New Year’s Day Feast

January 1, the first day of a new year. This is a day for college bowl games, New Year’s resolutions and the traditional New Year’s day dinner. This year was especially nice for my wife and I because our kids are old enough that we can explain some of the traditions and in the process, teach them something about their family history. For starters, I told the kids up front that I was going to spend this day watching football and that there were games on all day long. When my kids would ask me during a game who I was pulling for I would tell them. Then they would ask me why and I would explain my connection with the particular school: Mississippi State rather than Texas in the Cotton Bowl because my father’s family is from Mississippi and my Grandfather played football for Mississippi State, as well as a lot of family members went to school there; Alabama rather than Virginia Tech in the Music City Bowl because I was born in Alabama, my wife and I met, married and lived in Alabama, both my kids were born there and my dad and my wife both went to school at the University of Alabama. Some games were even easier to explain, like Arkansas and Michigan in the Citrus Bowl: We always root for a Southern team over a Yankee team. This year, however, the teams I was rooting for didn’t do as well as they normally do. Still, it was nice to take one day and just sit back and watch sports, something I don’t often get a chance to do.

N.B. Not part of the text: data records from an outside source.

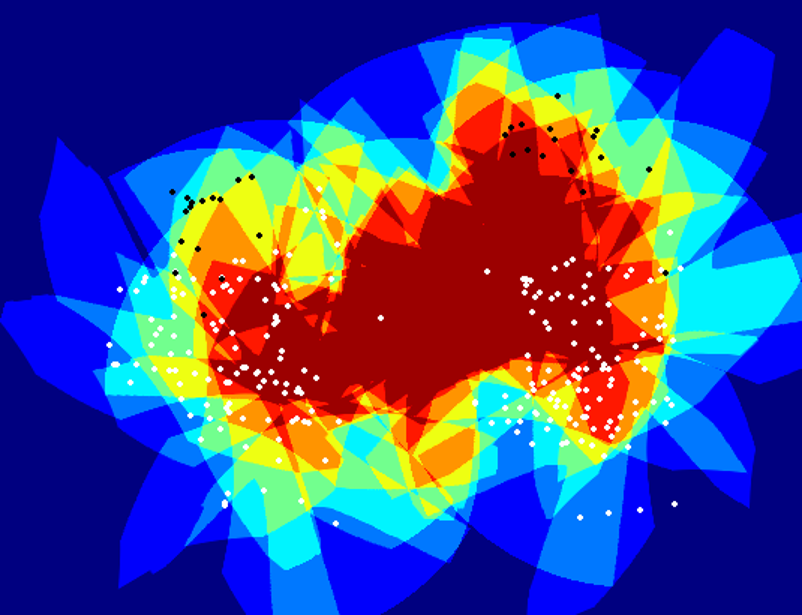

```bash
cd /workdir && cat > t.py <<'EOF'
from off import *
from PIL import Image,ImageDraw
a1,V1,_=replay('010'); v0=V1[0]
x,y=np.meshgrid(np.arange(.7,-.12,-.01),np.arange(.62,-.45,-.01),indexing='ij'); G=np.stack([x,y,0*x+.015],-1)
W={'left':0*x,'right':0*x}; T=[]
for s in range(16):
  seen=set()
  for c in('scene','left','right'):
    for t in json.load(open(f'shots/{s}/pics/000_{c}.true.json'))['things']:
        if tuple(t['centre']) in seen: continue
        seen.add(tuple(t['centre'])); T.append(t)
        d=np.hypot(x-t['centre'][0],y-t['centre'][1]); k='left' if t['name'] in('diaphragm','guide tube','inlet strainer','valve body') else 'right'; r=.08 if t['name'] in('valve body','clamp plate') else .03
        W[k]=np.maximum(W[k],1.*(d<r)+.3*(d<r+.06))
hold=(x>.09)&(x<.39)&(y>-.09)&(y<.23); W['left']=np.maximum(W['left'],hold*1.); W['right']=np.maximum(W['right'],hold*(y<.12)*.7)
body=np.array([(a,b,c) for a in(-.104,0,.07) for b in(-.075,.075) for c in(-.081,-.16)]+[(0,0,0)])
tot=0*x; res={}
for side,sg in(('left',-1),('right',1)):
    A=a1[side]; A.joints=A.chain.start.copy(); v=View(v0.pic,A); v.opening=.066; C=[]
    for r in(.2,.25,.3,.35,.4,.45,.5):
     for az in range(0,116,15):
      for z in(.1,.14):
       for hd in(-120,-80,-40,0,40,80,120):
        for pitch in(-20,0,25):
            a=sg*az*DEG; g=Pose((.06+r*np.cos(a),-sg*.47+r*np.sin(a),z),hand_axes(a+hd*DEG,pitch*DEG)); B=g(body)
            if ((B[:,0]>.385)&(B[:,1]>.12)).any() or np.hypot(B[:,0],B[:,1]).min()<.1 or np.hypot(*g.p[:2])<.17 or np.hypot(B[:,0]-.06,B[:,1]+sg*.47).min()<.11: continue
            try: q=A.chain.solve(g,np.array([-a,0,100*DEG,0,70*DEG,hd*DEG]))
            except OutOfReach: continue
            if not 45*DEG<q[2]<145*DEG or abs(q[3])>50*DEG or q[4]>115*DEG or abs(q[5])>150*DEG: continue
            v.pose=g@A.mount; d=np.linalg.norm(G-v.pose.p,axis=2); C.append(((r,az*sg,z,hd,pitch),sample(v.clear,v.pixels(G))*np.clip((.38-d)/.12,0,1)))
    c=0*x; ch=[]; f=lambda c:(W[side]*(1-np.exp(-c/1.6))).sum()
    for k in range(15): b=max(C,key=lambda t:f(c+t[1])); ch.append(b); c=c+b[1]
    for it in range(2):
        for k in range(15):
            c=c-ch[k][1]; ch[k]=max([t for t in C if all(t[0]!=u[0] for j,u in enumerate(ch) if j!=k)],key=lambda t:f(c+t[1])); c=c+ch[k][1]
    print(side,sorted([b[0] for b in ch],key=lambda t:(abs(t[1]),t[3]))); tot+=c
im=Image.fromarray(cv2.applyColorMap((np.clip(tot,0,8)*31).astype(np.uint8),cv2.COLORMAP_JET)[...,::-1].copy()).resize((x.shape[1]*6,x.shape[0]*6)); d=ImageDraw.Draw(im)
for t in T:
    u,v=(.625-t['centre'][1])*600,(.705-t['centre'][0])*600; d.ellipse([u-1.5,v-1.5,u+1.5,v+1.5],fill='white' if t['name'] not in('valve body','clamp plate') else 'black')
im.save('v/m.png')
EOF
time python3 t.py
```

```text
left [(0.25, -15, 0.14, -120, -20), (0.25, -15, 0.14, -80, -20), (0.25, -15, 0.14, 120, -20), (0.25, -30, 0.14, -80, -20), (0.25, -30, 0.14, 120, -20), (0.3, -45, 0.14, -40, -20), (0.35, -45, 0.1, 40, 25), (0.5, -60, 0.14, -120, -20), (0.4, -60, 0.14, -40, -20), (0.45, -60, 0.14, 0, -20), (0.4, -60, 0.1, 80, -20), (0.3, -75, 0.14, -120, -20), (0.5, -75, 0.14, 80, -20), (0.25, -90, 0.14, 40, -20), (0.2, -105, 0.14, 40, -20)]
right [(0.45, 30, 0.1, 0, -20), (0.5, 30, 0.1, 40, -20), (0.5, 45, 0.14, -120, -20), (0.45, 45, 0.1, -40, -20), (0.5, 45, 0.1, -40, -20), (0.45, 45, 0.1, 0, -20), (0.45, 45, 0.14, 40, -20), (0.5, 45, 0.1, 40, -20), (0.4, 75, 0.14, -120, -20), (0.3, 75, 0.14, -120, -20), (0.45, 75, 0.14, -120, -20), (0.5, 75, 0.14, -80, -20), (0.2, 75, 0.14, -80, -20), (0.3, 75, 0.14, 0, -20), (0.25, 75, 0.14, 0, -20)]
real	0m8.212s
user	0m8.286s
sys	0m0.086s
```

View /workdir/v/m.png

Dinner time came about 1:30 in the afternoon , dinner, to use the term properly, is of course the big meal of the day, and we had the traditional Southern New Year’s day meal. This consisted of black-eyed peas, corn bread, fried okra and sweet tea. We explained why these foods specifically were being served. The black-eyed peas started back during the War for Southern Independence. During the Yankee raiding across the Southland, Northern troops burned or took all the food that was available for Southerners, military and civilian alike. The Northern troops didn’t burn the black-eyed peas because they thought they were animal fodder. Because of this good fortune, Southerners began the custom of offering black-eyed peas at New Year’s as good-luck fare. So the black-eyed peas are for good luck. The okra was used this year to replace cabbage (this is something green for money). This year my wife made fried okra because she "knows it makes the country boy she married happy." My daughter asked what the corn bread was for and I said, "Because we’re Southerners." Actually that goes for the sweet tea too. It was a great meal and it took all I had to make it from the table back to my recliner to finish watching the games. One of the best parts of a big meal like this is the left overs that I can have for the next week.

Lest anyone wonder about the story of the black-eyed peas, let me relate another story to support the first. My wife remembers a time when she was growing up as an Air Force brat and they had some neighbors that were a mixed marriage couple (she was a Southerner and he was a Yankee from Illinois). On New Year’s day, the woman would always come over and get a bowl of black-eyed peas from my wife’s mother. The reason was that her husband refused to let her "cook that cow food" in his house. Apparently he was disgusted by the concept of eating black-eyed peas. Over 100 years and Yankees still don’t seem to understand what good food is really all about.